Perfect in summer as it is rich in the essential fats which we depend on to nourish our skin and hair and a great source of vitamin E to help protect the skin from free radicals and sun damage. Good fats help to produce elastin (which keeps skin flexible) and moisturised.

NUTS AND SEEDS:

Providing all the right kinds of fat that nourish our skin. They are also rich in the antioxidant vitamin E to combat free radical damage, which contributes to the ageing of your skin. Walnuts, chia seeds and hemp seeds contain essential fatty acids such as omega-3, important for reducing inflammation and protecting and reinforcing the skin’s barrier.
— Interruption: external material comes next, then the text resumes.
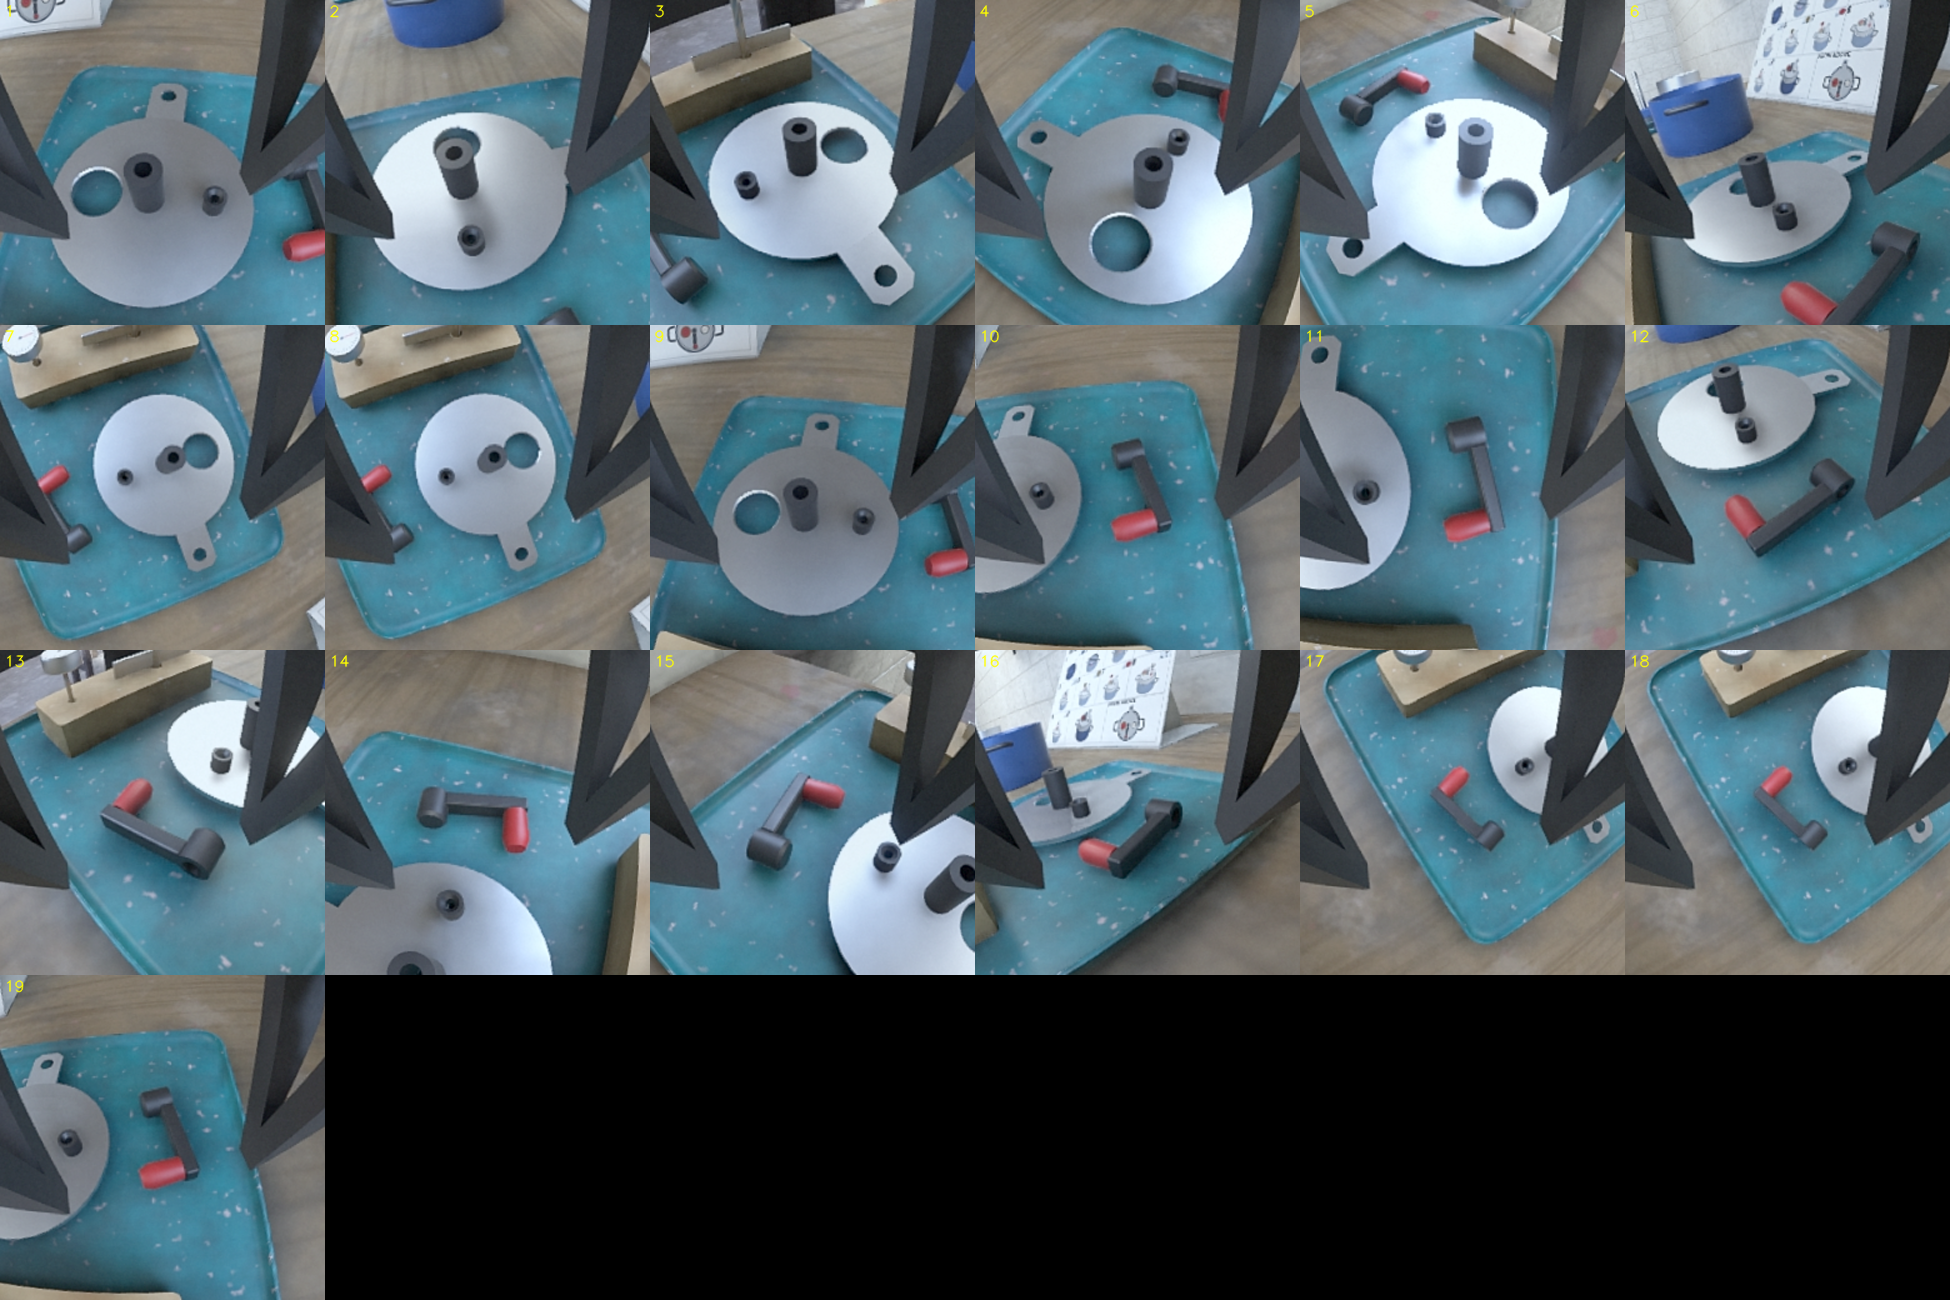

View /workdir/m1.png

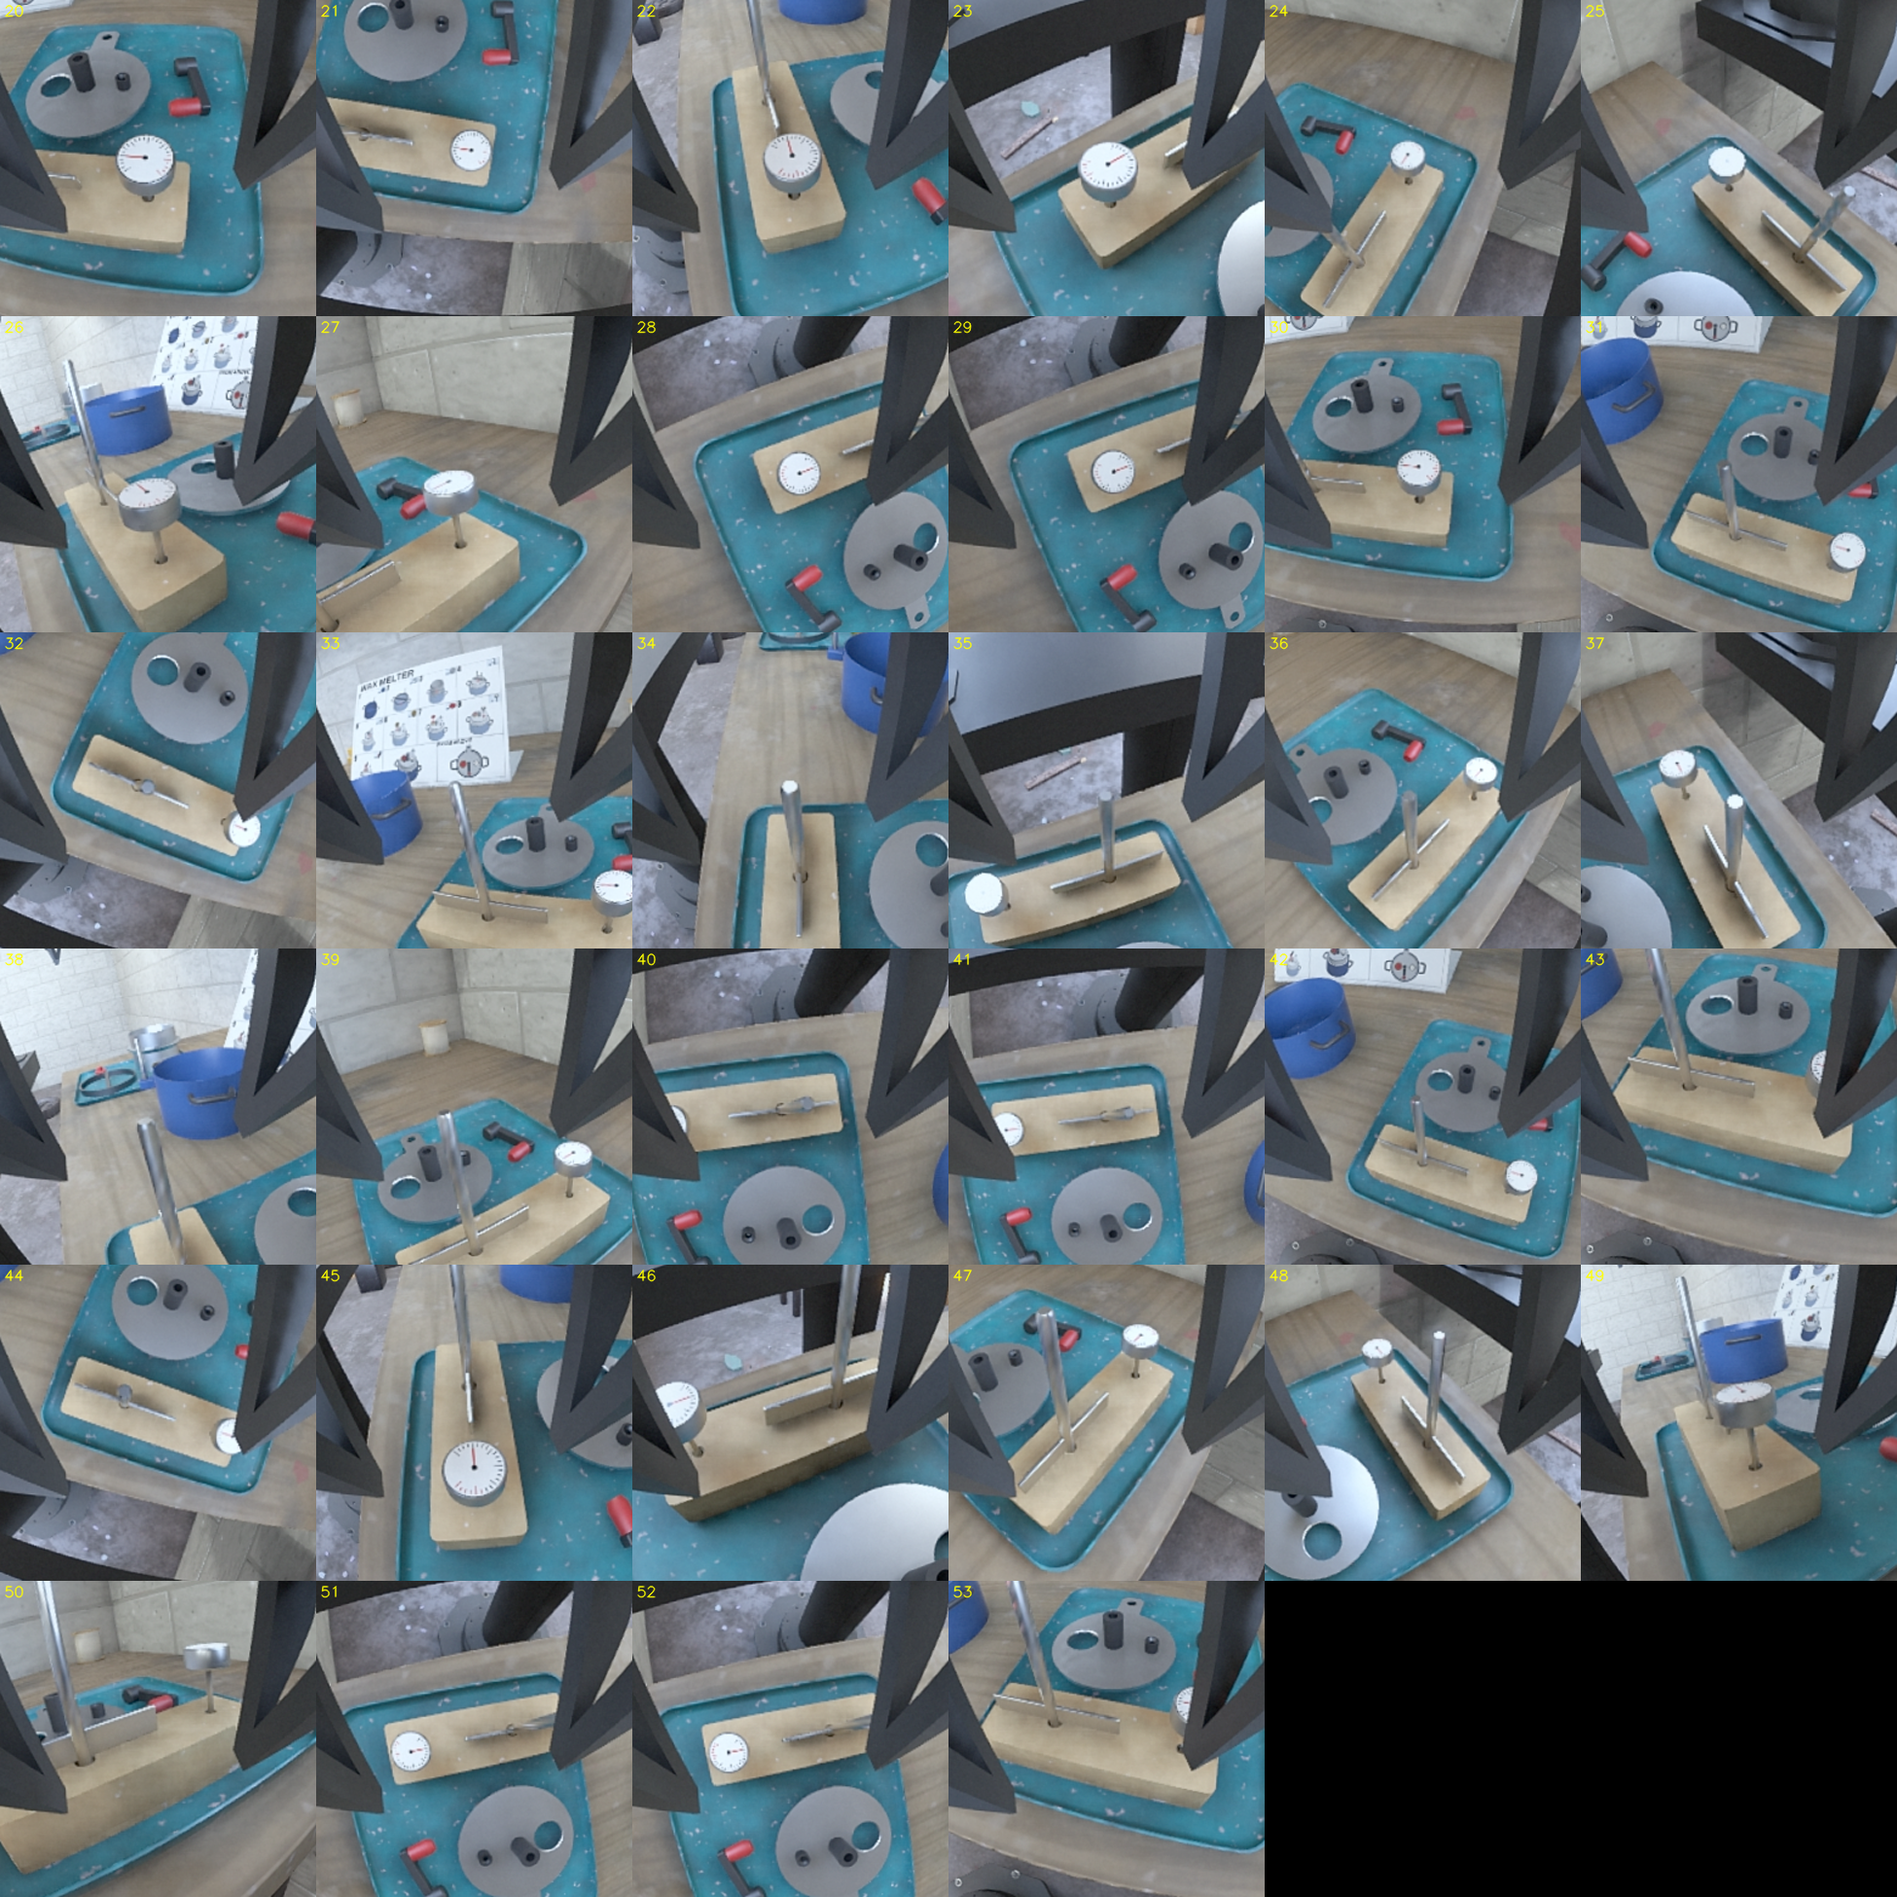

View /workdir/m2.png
Sunflower seeds combat hormone-induced conditions such as skin dryness and hyperpigmentation. Brazil nuts have high levels of selenium, nature’s detoxifier plus major antioxidant. Research has shown that selenium helps improve acne.

BERRIES:

High in capillary-protective vitamin C and acne-fighting antioxidants, berries are the queens of anti-aging. Berries can help balance and normalize oil levels in the skin, resulting in less congestion and sebum build-up. Good for broken capillaries which can cause blotchiness and spider veins. The vitamin C levels in blueberries help strengthen blood vessels, making them less likely to break.

Berries are also rich in folic acid which helps regenerate new cells, combating wrinkles and fine lines. Kiwi fruit is also very high in vitamin C – essential to make the protein collagen, which gives skin its youthful elasticity, maintain hydration and prevent wrinkles.

CARROTS:

Medicine for acne, sallowness, and aging, sagging skin. Carrots are one of the richest sources of carotenoids (sweet potato also a contender) and are known to lend pale or yellowing skin a healthy glow and golden tone. The nutrients in carrots also help treat acne — raw carrot juice applied to blemishes has been known to help clear them up. The vitamin A content in carrots make the vegetable a great anti-aging ally and can help retain skin’s elasticity while protecting against UV damage.

GREEN TEA:

Japanese women believe green tea to be the secret weapon to clear, beautiful skin. Some of its many benefits include helping to slow DNA damage, easing inflammation, and even protecting against sun damage and burns. There is a reason this superfood makes its way into so many cosmetics. However, drinking green tea has also been shown to fight cardiovascular disease, improve brain function and aid with fat loss. Winning!

Including these foods daily, or at least making sure to eat 5-7 serves of fruit and veg a day, to help give you beautiful and radiant skin from within.